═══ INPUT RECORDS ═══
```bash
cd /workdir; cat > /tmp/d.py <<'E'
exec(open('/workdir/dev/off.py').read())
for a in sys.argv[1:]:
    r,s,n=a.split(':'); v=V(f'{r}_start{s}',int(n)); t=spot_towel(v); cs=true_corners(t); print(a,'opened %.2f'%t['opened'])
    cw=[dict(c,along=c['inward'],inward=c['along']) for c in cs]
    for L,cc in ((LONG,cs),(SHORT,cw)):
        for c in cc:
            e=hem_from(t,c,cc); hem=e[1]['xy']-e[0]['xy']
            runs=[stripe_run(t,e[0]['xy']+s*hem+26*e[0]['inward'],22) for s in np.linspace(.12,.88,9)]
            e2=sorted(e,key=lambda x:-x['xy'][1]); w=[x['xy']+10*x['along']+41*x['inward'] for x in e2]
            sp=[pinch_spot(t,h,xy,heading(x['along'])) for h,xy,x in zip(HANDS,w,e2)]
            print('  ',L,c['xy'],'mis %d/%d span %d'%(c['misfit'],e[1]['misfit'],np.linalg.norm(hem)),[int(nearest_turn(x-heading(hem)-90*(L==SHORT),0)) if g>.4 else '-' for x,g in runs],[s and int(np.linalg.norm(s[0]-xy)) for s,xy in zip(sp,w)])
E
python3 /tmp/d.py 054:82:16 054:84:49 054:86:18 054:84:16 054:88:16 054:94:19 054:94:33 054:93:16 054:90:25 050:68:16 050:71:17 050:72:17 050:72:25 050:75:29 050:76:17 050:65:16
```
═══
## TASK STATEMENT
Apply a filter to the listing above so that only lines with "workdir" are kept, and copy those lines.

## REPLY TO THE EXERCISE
cd /workdir; cat > /tmp/d.py <<'E'
exec(open('/workdir/dev/off.py').read())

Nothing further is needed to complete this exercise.